For technology issuers, benchmarking against other companies in the sector provides a useful starting point for the guidance discussion.

To access the full report, please click here.

 

- Jeff Codispodi, Vice President, Technology Practice

 

 

 

 

 

 

 

 

 

TMX Group Equity Financing Statistics - June 2011

The TMX Group today announced its financing activity on the Toronto Stock Exchange (TSX) and TSX Venture Exchange (TSX-V) for June 2011.  Here are some of the highlights:

TSX:

-         31 new issuers during June 2011, a 121% increase over June 2010

-         20 IPOs during the month compared to only 7 in June 2010

-         Total financings raised during the month were up 129% over May 2011

TSX-V:

-         20 new issuers during June 2011 compared to 11 listings in June 2010

-         Total financings increased by 96% over June 2010

-         6 graduations to the TSX

Issuer market capitalization on both Exchanges continued to exceed 2010 levels.

To view the full report, please visit http://www.tmx.com/en/pdf/month_stats/FinancingStats_June11.pdf.

TMX Group Consolidated Trading Statistics - June 2011

The TMX Group Inc. announced today June 2011 trading statistics for its diversified group of exchanges – Toronto Stock Exchange (TSX), TSX Venture Exchange (TSX-V), Montreal Exchange (MX) and Natural Gas Exchange (NGX).  Here are some of the highlights:

-         MX achieved a monthly volume record in June 2011 with 6,164,764 contracts traded.
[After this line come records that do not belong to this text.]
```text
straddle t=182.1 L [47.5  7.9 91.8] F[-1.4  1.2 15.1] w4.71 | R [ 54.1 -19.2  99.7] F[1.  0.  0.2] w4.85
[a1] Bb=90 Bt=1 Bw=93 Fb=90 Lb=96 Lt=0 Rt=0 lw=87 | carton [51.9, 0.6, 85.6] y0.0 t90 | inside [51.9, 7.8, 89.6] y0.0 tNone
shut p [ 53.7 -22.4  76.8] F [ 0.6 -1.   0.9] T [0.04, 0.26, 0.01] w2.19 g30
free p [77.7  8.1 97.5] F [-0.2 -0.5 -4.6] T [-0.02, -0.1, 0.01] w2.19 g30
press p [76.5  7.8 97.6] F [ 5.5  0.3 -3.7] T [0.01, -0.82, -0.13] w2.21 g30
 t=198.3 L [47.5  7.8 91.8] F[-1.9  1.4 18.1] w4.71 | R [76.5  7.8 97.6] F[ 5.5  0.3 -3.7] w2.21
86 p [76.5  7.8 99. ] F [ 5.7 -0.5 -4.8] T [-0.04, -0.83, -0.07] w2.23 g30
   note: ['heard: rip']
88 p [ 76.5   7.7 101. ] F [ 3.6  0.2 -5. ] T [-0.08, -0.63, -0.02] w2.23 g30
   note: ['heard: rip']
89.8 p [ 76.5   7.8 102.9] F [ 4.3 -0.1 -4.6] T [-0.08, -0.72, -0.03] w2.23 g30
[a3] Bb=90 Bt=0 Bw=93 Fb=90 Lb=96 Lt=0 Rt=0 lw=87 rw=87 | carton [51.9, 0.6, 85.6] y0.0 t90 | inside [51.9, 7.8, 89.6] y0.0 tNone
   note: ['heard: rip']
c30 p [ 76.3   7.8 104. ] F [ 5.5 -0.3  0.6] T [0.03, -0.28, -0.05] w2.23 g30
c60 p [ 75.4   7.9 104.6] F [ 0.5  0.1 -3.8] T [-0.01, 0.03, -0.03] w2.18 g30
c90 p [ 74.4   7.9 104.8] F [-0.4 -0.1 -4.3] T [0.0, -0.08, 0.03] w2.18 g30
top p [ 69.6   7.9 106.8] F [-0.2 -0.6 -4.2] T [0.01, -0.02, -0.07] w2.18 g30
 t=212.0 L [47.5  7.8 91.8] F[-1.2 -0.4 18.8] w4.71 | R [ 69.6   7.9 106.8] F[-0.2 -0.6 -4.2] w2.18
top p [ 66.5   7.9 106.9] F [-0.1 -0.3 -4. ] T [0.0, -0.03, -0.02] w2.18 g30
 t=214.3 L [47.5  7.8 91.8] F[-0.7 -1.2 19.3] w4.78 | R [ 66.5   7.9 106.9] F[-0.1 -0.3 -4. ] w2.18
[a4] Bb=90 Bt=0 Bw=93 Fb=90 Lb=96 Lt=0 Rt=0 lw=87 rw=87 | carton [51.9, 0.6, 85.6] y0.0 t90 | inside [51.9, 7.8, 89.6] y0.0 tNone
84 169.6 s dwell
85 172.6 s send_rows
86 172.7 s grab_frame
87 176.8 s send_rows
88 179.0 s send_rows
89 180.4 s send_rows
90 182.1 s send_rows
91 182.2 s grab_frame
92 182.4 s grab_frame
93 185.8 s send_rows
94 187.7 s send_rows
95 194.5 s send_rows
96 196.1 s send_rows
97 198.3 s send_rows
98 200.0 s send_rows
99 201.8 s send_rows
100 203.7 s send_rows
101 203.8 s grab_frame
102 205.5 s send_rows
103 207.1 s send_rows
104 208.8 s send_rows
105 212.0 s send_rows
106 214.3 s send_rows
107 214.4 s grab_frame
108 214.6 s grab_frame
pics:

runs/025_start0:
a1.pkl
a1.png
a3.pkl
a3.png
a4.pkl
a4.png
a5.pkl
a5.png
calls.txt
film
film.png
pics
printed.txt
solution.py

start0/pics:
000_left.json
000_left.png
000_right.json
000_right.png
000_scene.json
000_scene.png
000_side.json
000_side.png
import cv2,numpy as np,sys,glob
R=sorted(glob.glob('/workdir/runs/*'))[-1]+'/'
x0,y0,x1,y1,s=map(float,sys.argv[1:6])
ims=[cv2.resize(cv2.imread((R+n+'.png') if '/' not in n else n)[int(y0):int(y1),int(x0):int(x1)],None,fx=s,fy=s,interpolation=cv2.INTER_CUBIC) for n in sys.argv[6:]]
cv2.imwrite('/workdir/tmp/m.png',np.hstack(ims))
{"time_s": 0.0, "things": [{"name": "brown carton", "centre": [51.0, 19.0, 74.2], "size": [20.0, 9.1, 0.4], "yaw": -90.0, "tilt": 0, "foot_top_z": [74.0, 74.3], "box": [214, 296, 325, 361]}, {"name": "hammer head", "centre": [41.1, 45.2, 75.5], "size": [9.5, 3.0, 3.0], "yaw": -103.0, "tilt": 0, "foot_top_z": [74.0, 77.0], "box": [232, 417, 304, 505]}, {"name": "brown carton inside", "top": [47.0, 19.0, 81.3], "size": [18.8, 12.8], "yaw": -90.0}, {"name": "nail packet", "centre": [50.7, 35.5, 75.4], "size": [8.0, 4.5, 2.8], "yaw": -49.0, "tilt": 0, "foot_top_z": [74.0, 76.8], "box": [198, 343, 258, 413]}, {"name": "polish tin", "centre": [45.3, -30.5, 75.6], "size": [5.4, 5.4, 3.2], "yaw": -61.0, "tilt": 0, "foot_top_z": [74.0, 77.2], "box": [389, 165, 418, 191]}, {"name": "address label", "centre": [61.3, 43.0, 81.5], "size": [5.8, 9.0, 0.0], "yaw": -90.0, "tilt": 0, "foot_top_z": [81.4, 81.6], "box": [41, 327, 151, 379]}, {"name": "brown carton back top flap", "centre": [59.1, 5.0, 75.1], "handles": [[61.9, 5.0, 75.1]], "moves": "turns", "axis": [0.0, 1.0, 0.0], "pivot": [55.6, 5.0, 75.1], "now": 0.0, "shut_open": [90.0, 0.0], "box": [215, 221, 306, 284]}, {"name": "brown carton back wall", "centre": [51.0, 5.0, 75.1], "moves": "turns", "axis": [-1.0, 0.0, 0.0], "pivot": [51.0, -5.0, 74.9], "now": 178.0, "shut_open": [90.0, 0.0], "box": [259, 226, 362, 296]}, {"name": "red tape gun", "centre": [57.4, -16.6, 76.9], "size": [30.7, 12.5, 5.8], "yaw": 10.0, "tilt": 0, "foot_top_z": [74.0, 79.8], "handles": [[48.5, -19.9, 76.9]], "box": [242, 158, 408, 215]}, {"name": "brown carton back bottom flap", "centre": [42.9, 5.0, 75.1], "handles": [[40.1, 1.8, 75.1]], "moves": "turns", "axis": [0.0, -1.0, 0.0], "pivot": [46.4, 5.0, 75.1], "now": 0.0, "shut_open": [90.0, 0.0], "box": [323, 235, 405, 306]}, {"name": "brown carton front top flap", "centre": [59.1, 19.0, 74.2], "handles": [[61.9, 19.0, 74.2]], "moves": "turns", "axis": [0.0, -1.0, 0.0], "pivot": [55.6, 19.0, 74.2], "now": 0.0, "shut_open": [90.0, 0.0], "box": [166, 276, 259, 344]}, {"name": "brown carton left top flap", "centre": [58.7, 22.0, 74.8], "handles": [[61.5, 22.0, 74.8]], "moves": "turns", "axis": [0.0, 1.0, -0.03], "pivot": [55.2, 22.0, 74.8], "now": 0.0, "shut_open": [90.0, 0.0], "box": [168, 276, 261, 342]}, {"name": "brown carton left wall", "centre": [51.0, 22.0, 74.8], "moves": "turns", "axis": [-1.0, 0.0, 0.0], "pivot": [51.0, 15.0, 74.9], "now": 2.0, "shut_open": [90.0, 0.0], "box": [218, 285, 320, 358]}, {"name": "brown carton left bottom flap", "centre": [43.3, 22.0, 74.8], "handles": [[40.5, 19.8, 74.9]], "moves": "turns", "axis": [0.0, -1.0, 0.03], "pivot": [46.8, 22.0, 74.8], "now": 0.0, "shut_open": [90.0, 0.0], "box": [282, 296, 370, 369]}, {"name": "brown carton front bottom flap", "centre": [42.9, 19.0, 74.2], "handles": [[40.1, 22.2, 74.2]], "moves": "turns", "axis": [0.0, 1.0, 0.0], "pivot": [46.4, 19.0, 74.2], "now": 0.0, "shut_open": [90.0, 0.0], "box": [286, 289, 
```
MX also set a new quarterly trading record in Q2 2011 with 16,269,612 contracts traded.

-         Volume on MX increased by 13% over May 2011 and was up 53% compared to the same month last year.

-         Trading volume on TSX increased by 6% over May 2011, and was up 7% compared to the same month a year earlier.

-         TSX-V saw year-over-year increases in both transactions and volume in June 2011, with increases of 99% and 2% respectively.

-        Total energy volume on NGX was up 9% over May 2011, though was down 24% compared to June 2010.